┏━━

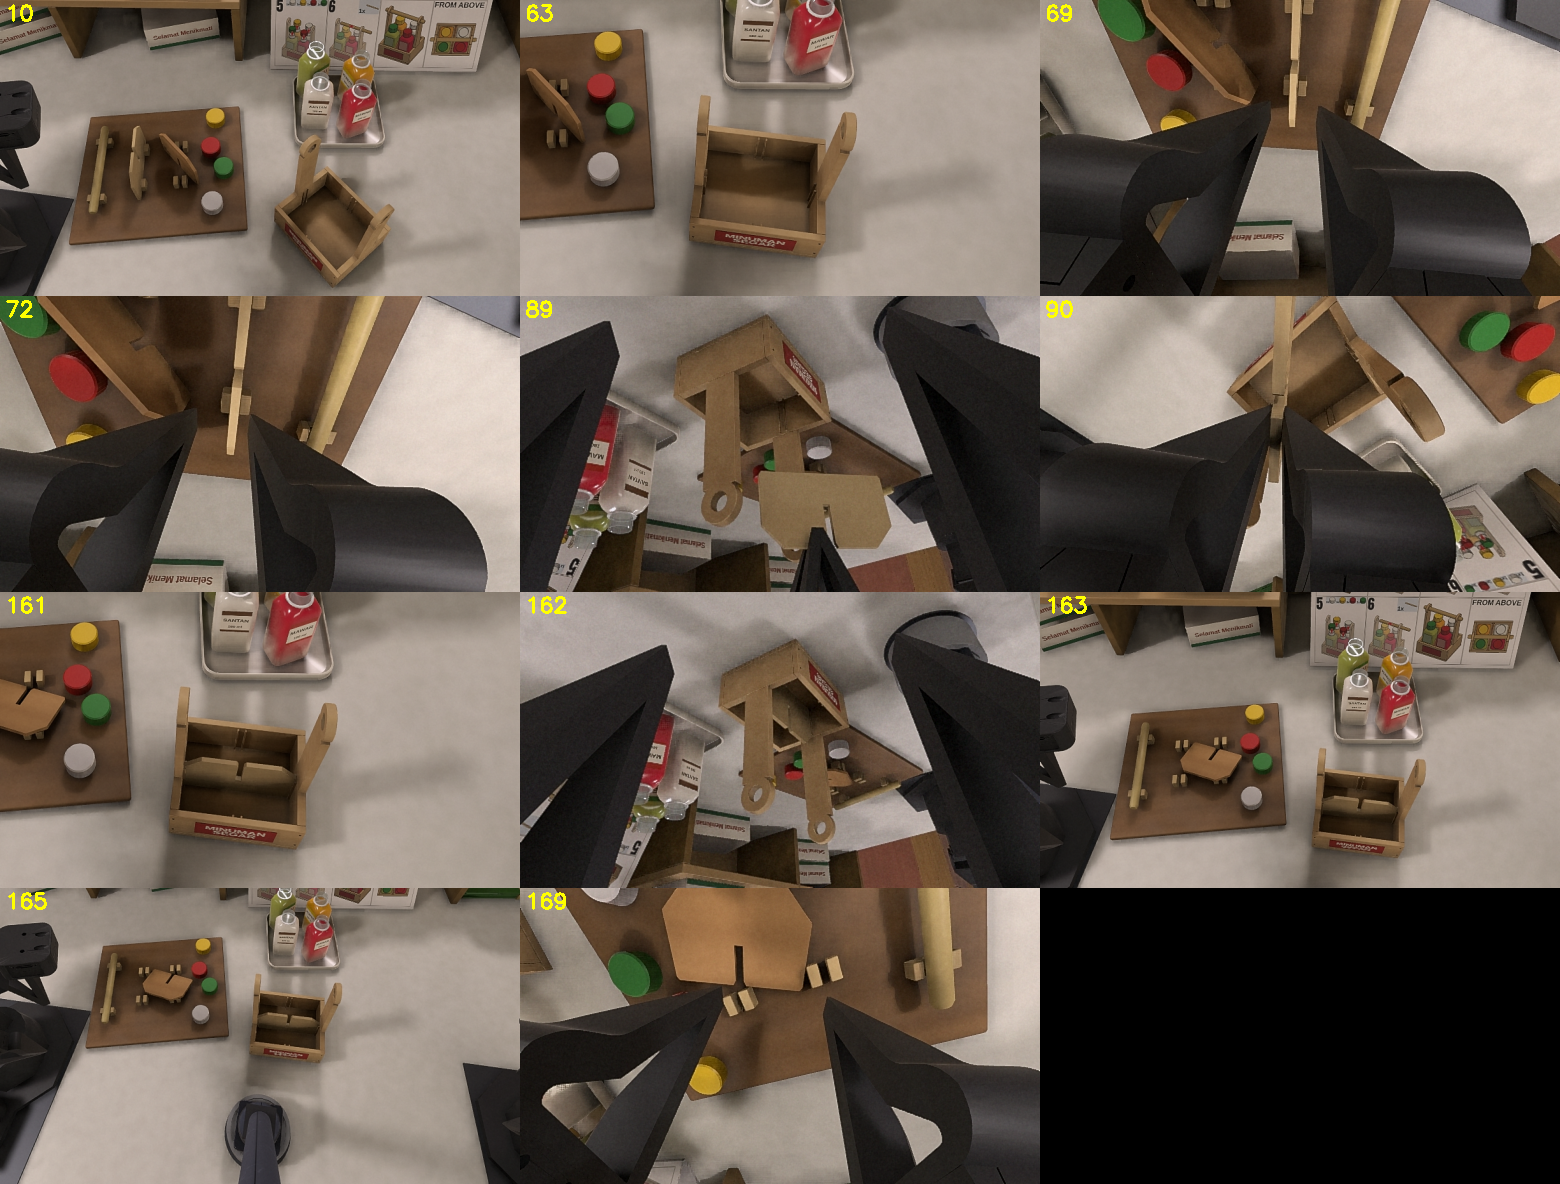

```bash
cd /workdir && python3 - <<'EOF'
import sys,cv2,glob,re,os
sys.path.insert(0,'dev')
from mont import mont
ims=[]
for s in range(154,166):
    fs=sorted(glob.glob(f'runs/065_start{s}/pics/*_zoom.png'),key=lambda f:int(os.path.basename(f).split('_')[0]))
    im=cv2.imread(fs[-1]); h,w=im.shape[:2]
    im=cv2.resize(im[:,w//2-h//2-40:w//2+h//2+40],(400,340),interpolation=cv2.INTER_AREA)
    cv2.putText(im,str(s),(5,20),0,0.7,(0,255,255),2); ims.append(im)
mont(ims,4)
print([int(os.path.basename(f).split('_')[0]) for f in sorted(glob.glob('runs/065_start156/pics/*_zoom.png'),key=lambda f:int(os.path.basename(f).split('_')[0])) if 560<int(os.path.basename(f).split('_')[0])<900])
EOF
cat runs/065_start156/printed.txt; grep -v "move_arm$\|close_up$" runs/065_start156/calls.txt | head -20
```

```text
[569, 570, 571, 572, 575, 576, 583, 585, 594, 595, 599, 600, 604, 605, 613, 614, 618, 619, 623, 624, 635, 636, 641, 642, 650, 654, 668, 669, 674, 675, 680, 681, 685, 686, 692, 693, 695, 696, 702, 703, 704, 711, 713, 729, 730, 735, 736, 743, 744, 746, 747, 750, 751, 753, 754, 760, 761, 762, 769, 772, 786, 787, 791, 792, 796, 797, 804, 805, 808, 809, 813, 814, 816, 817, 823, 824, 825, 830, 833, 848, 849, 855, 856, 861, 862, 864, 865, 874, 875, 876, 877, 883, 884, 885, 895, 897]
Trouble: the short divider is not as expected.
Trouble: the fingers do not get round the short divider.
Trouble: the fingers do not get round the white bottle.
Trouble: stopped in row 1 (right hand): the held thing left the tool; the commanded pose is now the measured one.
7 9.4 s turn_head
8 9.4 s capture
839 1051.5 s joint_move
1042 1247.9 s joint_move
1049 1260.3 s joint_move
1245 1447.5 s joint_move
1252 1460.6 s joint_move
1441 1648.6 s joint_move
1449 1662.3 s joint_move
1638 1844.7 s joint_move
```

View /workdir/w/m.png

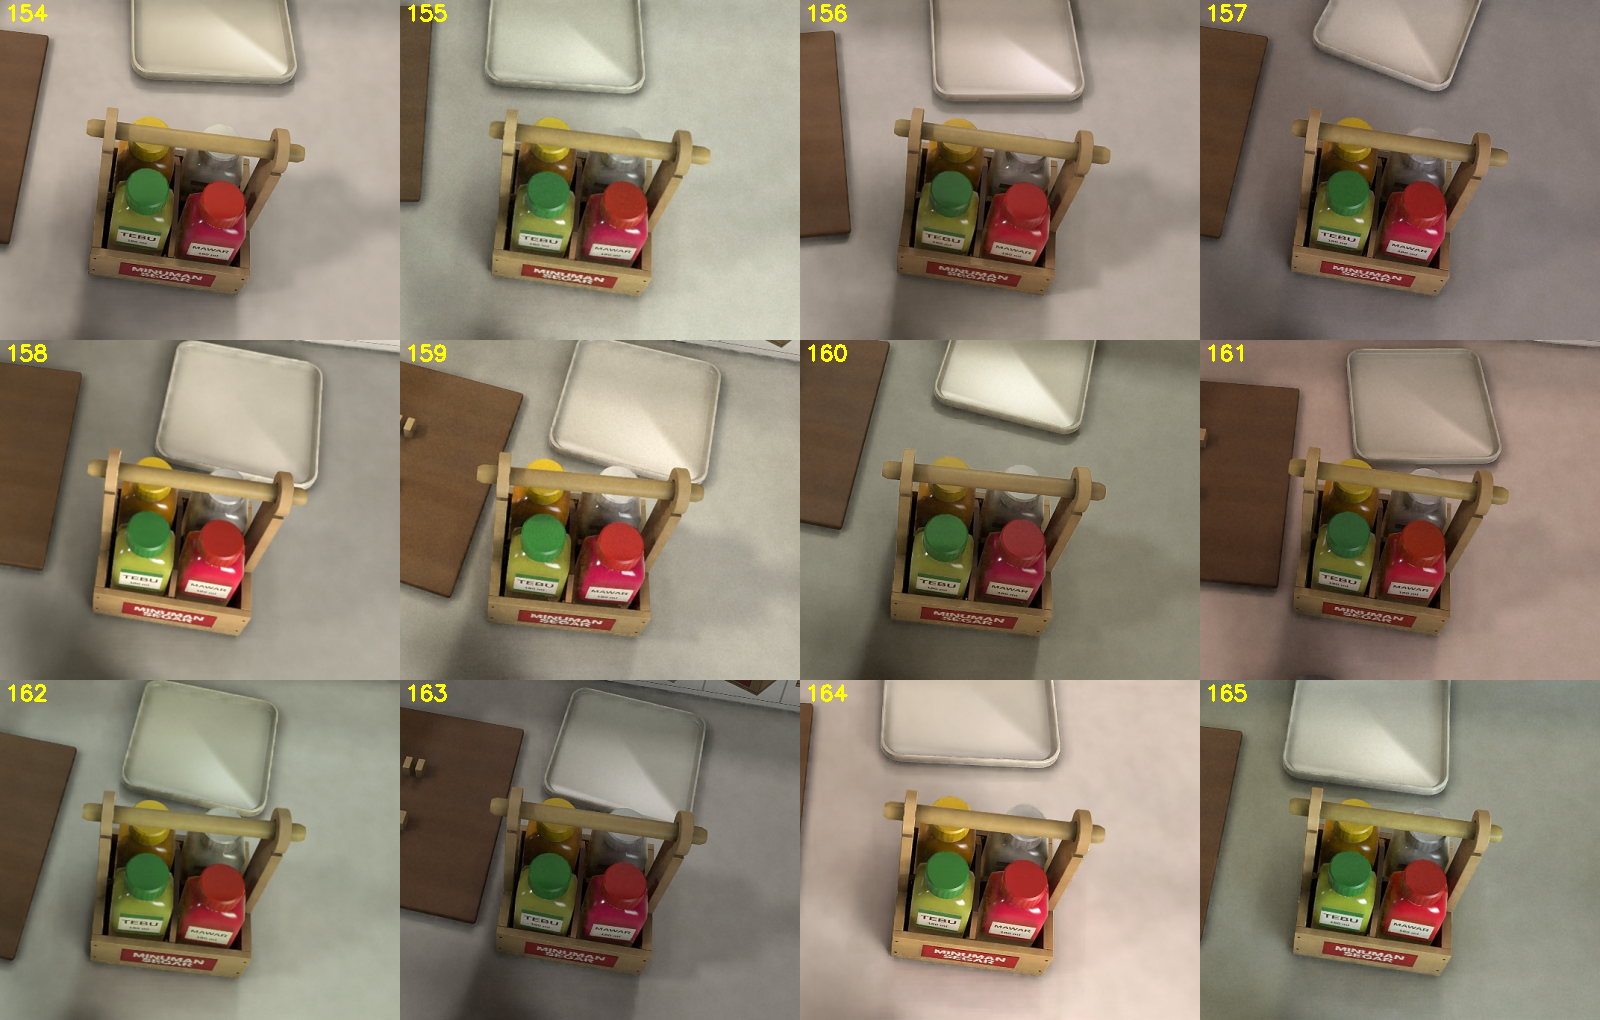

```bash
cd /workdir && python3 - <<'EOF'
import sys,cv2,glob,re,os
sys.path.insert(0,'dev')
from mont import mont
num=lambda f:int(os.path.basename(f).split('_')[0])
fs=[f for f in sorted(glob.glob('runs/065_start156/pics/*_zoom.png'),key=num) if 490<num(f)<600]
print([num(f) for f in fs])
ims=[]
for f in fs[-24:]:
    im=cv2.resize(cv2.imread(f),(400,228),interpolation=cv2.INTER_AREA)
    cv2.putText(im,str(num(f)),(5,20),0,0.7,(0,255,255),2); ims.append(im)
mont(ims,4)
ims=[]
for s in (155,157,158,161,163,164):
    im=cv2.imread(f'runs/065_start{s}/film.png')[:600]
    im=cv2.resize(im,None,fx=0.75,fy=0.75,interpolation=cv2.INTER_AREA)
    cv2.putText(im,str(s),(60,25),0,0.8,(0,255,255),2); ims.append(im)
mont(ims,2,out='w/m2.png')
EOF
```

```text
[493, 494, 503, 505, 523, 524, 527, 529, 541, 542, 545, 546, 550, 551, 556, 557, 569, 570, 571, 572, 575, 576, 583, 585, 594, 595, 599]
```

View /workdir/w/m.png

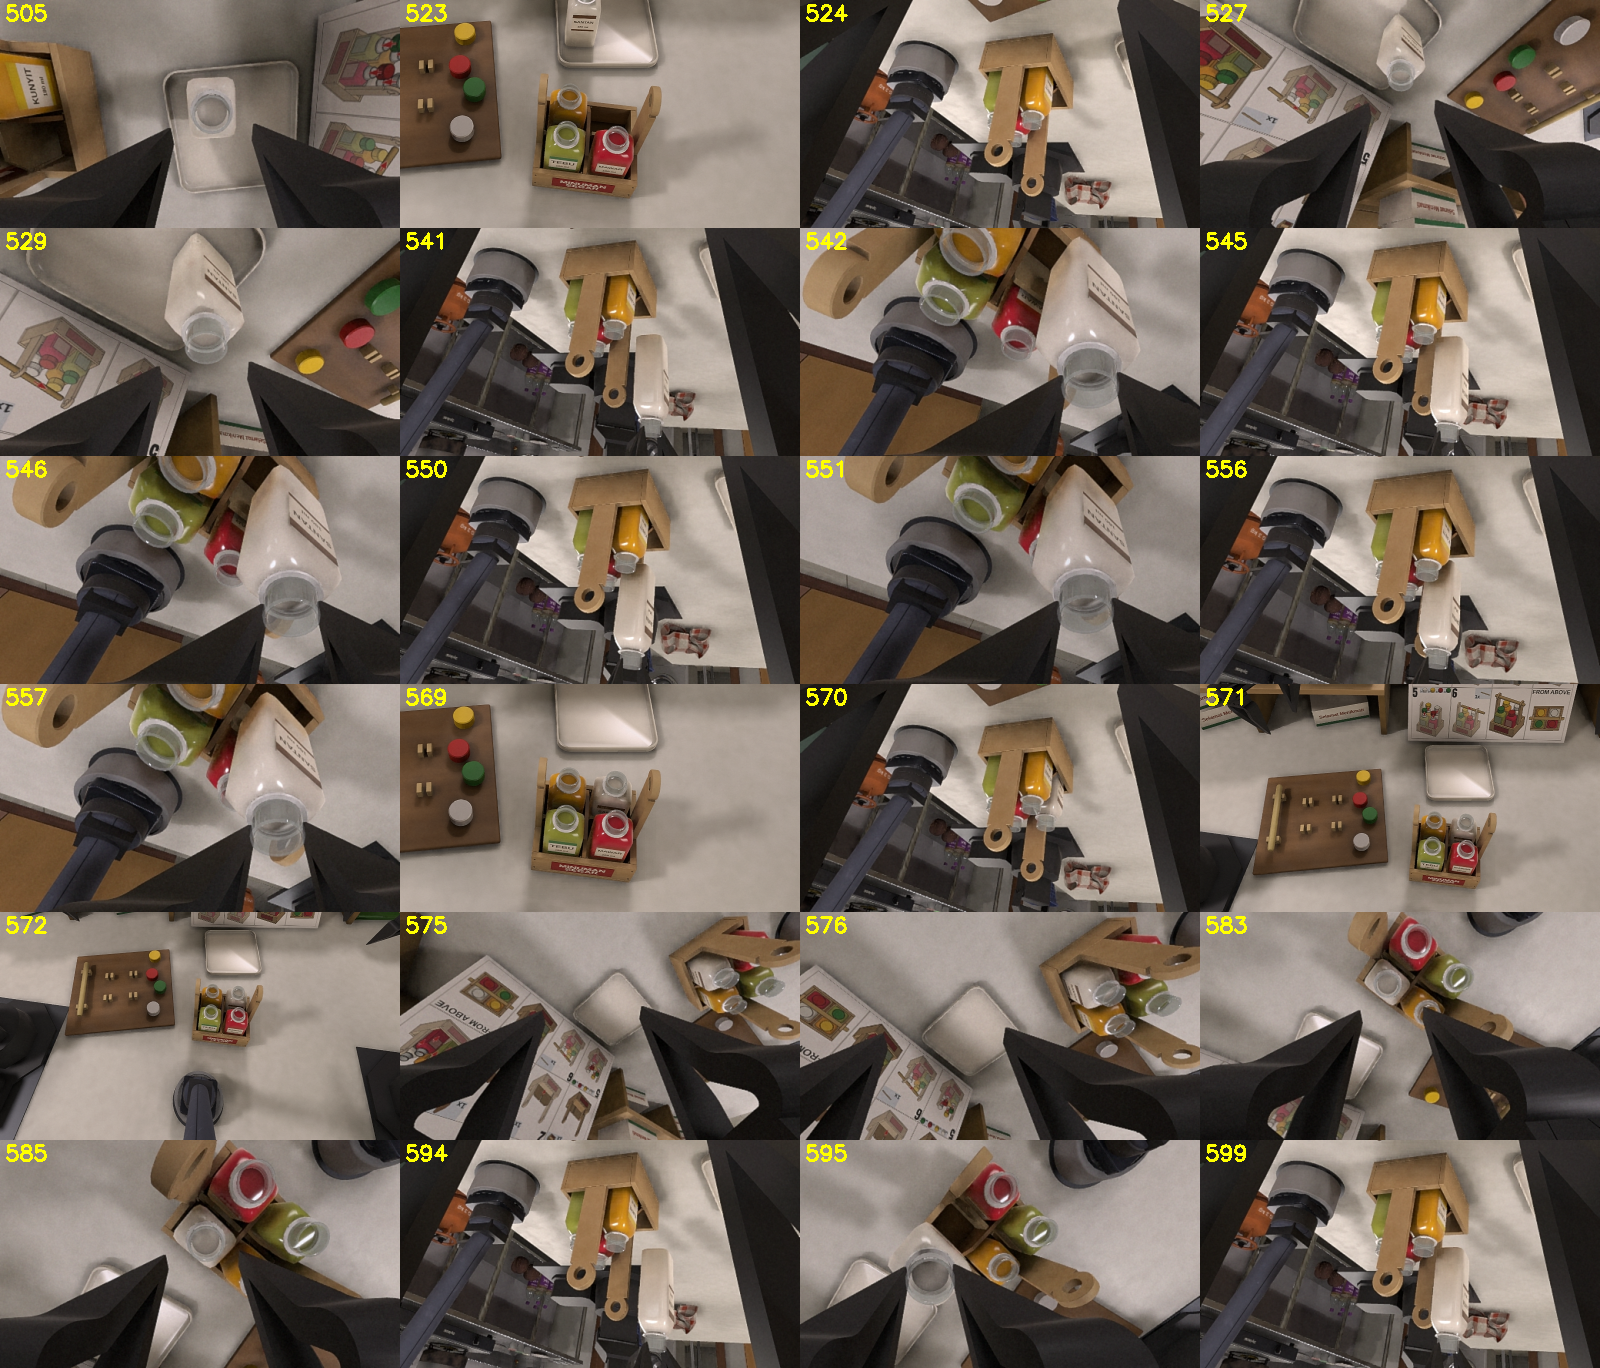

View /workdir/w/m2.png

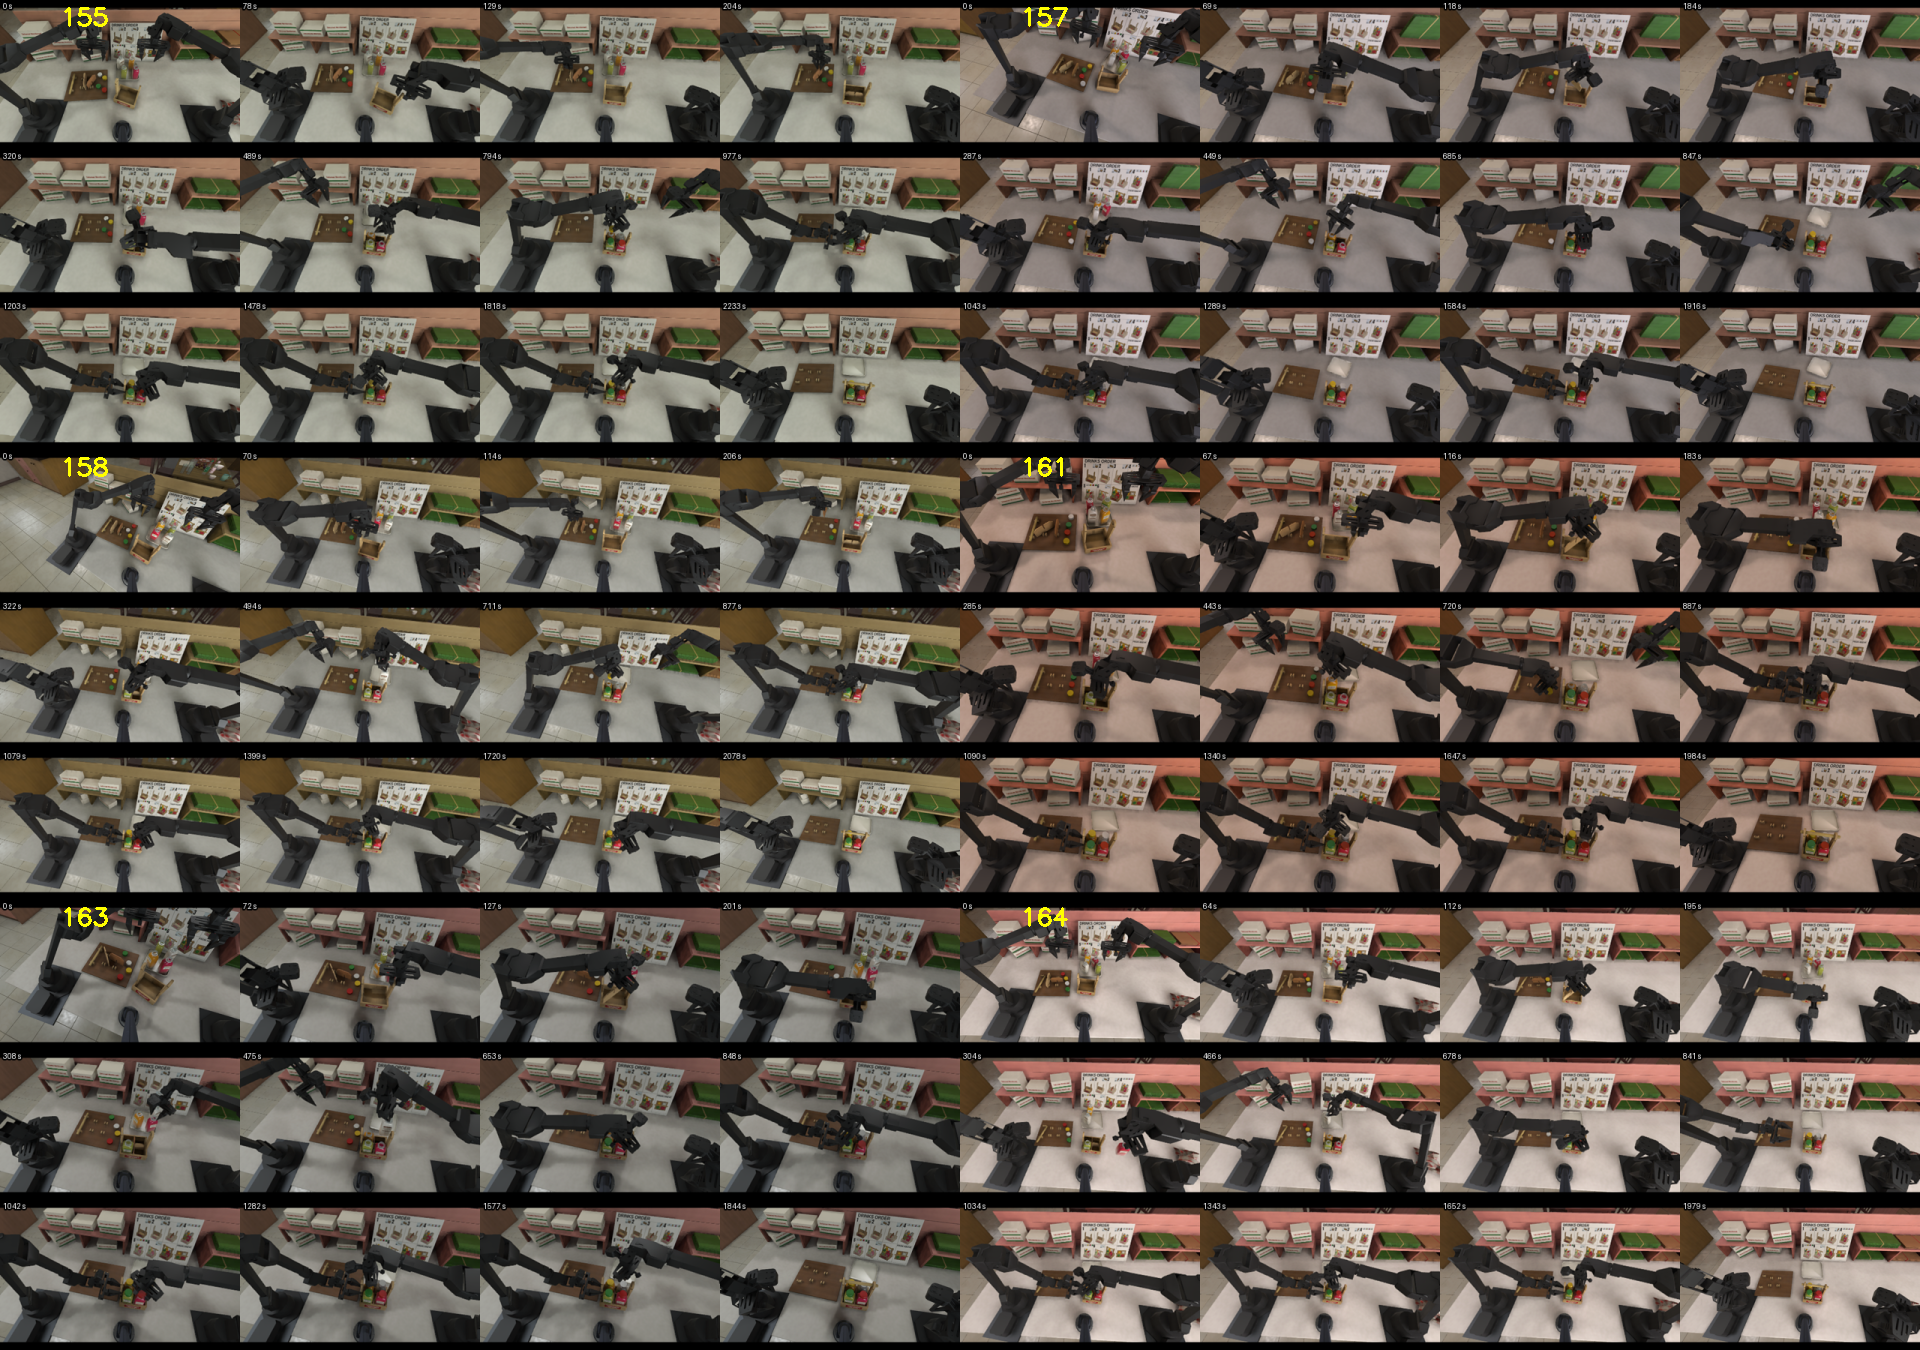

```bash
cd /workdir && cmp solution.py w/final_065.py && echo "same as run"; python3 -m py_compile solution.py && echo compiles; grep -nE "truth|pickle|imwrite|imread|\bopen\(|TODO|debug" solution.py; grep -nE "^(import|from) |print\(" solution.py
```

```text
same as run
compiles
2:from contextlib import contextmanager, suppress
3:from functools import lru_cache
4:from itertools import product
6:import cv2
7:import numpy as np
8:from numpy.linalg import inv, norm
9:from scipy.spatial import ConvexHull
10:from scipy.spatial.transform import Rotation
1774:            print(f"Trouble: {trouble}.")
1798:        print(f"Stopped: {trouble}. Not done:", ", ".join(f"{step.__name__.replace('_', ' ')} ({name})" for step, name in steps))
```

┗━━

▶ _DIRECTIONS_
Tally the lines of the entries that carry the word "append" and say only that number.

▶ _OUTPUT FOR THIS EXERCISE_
3